Now let’s look at the essential parts of the devcontainer.json
file:
https://github.com/bstollnitz/fashion-mnist/tree/master/.devcontainer/devcontainer.json
// For format details, see https://aka.ms/devcontainer.json. For config options, see the README at:
// https://github.com/microsoft/vscode-dev-containers/tree/v0.209.6/containers/python-3-miniconda
{
"name": "Miniconda (Python 3)",
"build": {
"context": "..",
"dockerfile": "Dockerfile",
},
"settings": {
"python.defaultInterpreterPath": "/opt/conda/bin/python",
},
"features": {
"azure-cli": "latest"
},
"remoteUser": "vscode",
}
We’ll add a few more settings to this file as we go, but for now you can see that the location of the Dockerfile
is specified first, followed by the location of the python interpreter, additional features, and the name of the remote user. In particular, notice the “azure-cli” feature. This was added when you selected the “Azure CLI” as an additional feature during the setup.

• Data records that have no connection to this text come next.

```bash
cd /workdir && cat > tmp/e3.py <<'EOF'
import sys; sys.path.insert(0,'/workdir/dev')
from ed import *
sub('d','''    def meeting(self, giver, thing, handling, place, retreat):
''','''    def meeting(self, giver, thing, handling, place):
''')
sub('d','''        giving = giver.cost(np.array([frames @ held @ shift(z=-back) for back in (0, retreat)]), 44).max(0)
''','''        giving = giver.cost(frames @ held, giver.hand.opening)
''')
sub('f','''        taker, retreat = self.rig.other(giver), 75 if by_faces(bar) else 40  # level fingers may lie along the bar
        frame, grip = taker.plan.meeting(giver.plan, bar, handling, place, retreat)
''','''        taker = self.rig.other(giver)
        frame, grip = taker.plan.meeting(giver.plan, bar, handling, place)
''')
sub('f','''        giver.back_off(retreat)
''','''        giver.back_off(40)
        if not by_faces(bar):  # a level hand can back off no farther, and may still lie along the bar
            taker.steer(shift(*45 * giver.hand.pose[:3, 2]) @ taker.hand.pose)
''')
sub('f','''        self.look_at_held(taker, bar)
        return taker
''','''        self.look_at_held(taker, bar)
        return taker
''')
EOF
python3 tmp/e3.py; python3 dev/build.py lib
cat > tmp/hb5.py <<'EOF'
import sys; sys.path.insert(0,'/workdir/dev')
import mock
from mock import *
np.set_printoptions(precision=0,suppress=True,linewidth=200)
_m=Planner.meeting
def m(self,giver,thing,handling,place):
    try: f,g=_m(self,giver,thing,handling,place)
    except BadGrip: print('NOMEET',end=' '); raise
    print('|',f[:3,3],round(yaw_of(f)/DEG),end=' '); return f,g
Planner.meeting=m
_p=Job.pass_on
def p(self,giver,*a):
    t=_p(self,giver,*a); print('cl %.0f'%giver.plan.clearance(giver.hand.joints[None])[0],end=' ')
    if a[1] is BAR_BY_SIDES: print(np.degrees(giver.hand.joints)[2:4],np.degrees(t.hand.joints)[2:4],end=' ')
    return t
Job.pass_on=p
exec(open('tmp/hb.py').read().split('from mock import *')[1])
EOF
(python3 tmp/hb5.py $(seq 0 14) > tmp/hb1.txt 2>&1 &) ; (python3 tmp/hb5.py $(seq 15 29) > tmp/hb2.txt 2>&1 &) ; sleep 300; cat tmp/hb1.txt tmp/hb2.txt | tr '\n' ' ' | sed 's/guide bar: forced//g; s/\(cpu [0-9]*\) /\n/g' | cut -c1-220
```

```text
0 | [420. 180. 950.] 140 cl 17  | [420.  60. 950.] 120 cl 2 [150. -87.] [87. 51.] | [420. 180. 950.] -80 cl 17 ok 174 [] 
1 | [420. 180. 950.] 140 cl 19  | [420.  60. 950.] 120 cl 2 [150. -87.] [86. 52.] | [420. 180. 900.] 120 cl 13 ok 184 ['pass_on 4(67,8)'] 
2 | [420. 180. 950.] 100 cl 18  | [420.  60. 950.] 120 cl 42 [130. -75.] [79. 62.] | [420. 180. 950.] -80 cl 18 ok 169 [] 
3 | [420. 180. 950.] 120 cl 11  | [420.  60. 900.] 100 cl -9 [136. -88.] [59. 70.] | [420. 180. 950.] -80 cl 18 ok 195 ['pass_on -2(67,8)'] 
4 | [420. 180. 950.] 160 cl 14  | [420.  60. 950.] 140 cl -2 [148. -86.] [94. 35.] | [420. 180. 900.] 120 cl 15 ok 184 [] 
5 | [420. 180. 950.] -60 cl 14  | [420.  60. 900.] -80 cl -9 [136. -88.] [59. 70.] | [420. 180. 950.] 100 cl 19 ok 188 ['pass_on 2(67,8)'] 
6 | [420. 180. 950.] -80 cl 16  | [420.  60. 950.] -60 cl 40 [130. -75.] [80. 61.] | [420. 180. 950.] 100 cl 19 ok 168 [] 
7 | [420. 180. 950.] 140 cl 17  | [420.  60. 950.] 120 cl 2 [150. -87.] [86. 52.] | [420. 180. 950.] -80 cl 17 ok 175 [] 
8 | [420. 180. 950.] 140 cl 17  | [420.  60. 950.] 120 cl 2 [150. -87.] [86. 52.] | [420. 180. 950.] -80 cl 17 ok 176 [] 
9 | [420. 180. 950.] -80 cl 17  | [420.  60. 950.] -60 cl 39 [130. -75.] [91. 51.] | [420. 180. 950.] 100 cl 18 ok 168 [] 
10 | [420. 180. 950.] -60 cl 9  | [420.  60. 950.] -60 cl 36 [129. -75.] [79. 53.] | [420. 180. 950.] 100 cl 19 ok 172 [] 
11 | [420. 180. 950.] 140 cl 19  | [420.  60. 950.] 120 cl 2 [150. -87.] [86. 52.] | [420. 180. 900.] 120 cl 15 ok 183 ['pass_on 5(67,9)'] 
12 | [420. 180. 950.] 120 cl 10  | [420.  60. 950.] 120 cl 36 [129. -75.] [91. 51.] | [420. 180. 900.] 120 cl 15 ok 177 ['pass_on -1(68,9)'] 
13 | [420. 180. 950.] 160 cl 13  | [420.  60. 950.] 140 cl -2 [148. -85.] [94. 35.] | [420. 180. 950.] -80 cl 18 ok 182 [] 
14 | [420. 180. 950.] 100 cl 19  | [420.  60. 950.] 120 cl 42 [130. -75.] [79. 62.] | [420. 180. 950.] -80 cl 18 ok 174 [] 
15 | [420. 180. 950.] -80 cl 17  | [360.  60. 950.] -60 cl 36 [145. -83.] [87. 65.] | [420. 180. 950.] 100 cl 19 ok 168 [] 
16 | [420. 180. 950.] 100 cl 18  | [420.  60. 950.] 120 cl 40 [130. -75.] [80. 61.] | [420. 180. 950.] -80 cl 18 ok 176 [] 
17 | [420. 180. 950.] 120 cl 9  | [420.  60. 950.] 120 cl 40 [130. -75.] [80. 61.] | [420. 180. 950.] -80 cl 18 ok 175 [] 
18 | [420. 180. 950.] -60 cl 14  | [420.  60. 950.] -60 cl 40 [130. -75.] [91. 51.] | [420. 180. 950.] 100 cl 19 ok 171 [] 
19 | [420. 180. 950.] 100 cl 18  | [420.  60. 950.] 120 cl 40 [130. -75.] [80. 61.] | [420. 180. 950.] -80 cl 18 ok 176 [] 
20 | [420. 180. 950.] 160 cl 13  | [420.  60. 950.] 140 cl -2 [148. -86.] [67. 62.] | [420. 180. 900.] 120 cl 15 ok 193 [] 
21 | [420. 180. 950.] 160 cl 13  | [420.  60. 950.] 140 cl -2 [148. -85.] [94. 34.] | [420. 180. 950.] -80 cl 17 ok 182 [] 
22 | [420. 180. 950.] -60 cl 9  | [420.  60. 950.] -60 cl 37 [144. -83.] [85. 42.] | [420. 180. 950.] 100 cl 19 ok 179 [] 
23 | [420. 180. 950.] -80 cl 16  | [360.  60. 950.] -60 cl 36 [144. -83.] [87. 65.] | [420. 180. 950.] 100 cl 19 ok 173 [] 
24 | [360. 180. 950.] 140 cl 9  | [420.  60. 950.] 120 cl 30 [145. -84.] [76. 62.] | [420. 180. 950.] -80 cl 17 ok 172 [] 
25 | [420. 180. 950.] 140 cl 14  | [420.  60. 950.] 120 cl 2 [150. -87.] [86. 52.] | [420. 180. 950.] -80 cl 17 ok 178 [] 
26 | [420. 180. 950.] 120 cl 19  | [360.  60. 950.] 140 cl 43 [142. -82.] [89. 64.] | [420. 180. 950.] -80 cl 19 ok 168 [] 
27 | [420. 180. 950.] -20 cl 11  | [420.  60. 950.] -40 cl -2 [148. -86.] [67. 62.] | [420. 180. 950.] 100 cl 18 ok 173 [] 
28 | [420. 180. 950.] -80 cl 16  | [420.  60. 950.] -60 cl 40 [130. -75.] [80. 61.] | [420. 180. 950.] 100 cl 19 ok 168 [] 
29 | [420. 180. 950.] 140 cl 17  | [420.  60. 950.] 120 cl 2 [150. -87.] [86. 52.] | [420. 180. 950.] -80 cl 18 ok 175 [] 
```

Just by choosing a more appropriate base image and additional features, we have miniconda and the Azure CLI installed in our container. We’re most of the way there, but we still need to install Azure ML. It turns out that the devcontainer gives us a hook to execute a command after the container starts, through the onCreateCommand
property. This is exactly what we need — we can simply set the value of this property to the installation command for Azure ML, as shown below:
https://github.com/bstollnitz/fashion-mnist/tree/master/.devcontainer/devcontainer.json
// For format details, see https://aka.ms/devcontainer.json. For config options, see the README at:
// https://github.com/microsoft/vscode-dev-containers/tree/v0.209.6/containers/python-3-miniconda
{
"name": "Miniconda (Python 3)",
"build": {
"context": "..",
"dockerfile": "Dockerfile",
},
"settings": {
"python.defaultInterpreterPath": "/opt/conda/bin/python",
},
"features": {
"azure-cli": "latest"
},
"remoteUser": "vscode",
"onCreateCommand": "az extension add -n ml -y",
}
For a full list of all the properties you can add to the devcontainer file, check out the documentation.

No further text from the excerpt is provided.